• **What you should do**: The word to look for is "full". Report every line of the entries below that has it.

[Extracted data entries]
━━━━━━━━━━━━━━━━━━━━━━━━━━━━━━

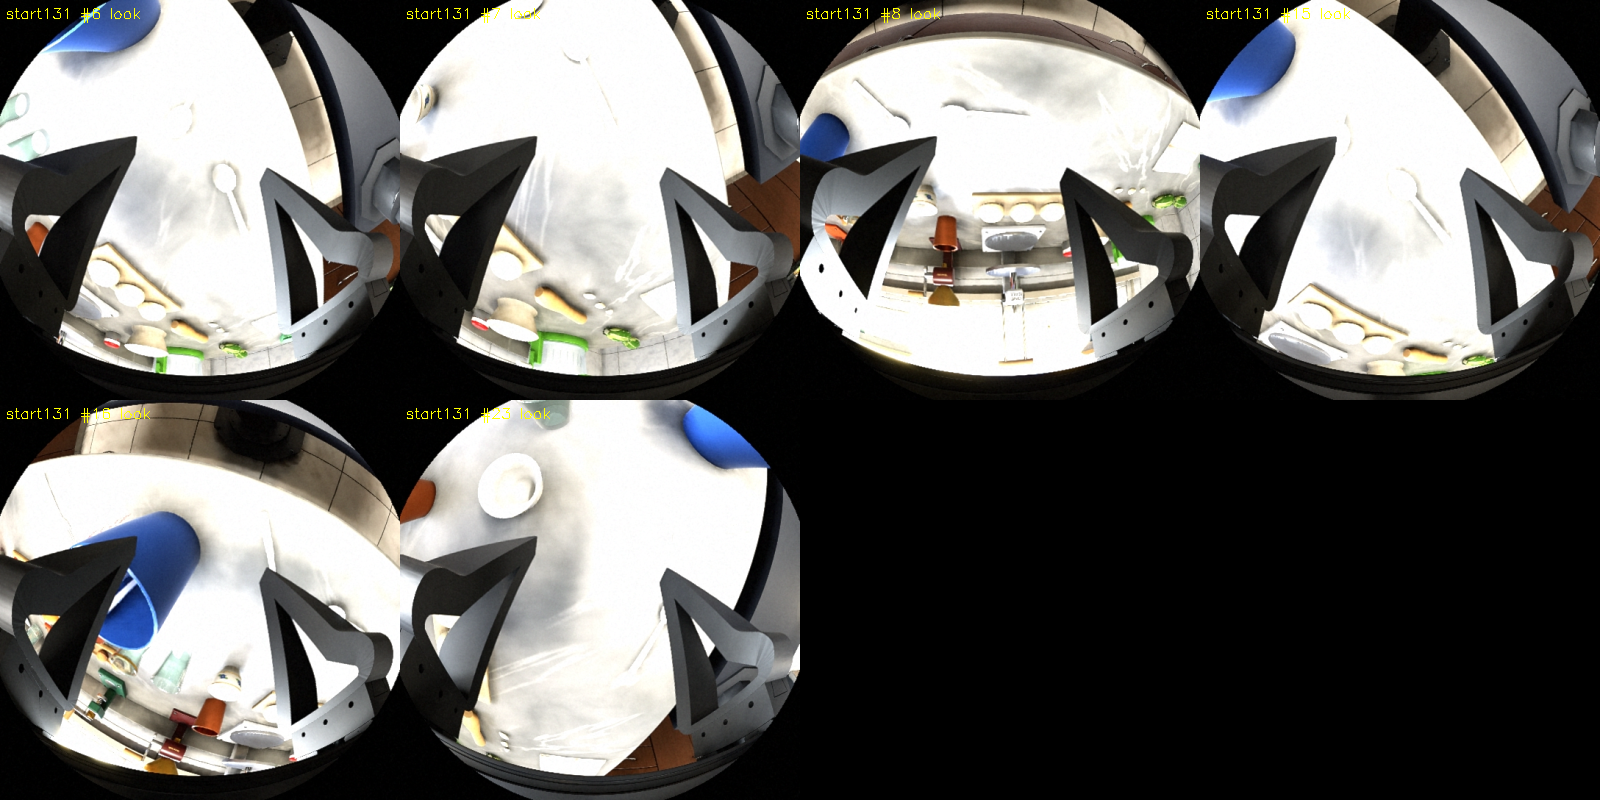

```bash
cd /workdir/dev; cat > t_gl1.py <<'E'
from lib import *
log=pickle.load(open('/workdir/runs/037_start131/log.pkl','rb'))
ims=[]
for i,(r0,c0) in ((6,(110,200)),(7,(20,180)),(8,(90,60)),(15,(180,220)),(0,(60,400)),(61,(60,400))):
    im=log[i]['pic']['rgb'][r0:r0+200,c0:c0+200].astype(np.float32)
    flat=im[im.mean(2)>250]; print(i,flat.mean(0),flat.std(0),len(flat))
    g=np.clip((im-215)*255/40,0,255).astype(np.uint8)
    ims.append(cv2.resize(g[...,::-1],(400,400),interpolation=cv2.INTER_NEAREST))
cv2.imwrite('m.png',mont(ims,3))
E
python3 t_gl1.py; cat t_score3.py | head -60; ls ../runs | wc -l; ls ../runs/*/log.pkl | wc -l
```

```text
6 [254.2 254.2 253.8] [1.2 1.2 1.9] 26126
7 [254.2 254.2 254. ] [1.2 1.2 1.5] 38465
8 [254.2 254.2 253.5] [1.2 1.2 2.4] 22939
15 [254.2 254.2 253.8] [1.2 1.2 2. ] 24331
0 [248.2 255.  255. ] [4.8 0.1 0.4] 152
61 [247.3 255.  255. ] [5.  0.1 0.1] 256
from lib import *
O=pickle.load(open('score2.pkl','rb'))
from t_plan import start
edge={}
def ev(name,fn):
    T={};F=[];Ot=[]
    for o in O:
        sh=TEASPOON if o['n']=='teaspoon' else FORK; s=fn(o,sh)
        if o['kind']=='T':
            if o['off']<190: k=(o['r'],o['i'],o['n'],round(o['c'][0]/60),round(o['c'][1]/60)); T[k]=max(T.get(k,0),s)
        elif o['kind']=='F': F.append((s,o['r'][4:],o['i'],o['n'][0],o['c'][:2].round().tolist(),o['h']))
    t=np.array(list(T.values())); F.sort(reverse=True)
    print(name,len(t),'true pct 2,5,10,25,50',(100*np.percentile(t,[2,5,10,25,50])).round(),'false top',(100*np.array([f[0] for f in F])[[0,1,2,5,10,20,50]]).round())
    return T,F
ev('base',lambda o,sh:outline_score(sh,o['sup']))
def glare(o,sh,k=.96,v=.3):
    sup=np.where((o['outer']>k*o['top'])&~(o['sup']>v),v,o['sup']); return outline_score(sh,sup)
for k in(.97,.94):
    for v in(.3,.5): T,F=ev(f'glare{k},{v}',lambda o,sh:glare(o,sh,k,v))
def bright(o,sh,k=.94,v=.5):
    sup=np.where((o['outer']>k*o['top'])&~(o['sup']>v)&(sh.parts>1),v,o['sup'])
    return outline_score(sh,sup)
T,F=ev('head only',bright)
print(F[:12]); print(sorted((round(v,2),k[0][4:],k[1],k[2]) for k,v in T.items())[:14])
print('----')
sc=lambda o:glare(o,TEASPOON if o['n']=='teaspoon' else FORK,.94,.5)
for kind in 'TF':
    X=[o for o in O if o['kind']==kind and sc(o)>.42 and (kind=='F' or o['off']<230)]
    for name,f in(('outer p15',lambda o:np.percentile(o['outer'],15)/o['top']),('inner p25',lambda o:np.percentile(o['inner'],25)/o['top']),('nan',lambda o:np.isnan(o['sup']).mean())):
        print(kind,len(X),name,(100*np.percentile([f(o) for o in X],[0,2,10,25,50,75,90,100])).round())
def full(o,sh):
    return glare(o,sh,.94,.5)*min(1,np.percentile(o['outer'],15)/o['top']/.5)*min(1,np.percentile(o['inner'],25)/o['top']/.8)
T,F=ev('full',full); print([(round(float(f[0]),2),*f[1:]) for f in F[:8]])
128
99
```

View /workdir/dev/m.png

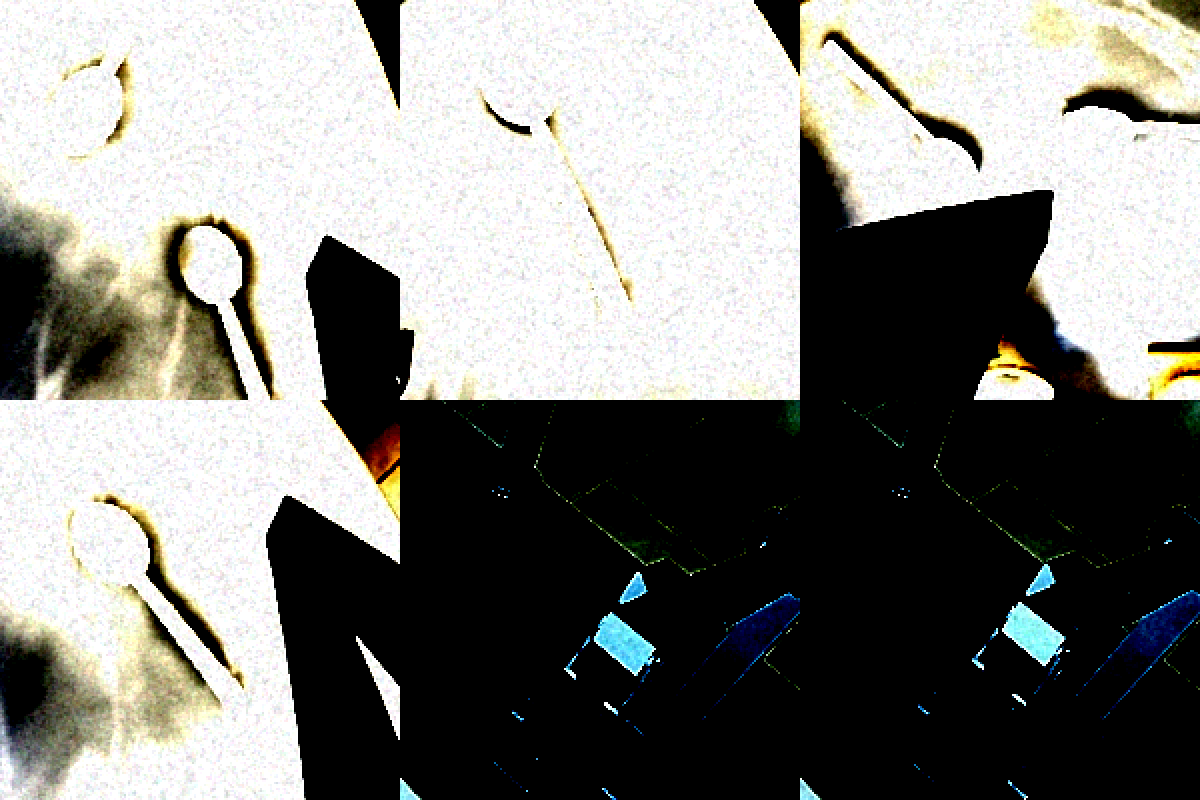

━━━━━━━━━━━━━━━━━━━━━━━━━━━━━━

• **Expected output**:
def full(o,sh):
T,F=ev('full',full); print([(round(float(f[0]),2),*f[1:]) for f in F[:8]])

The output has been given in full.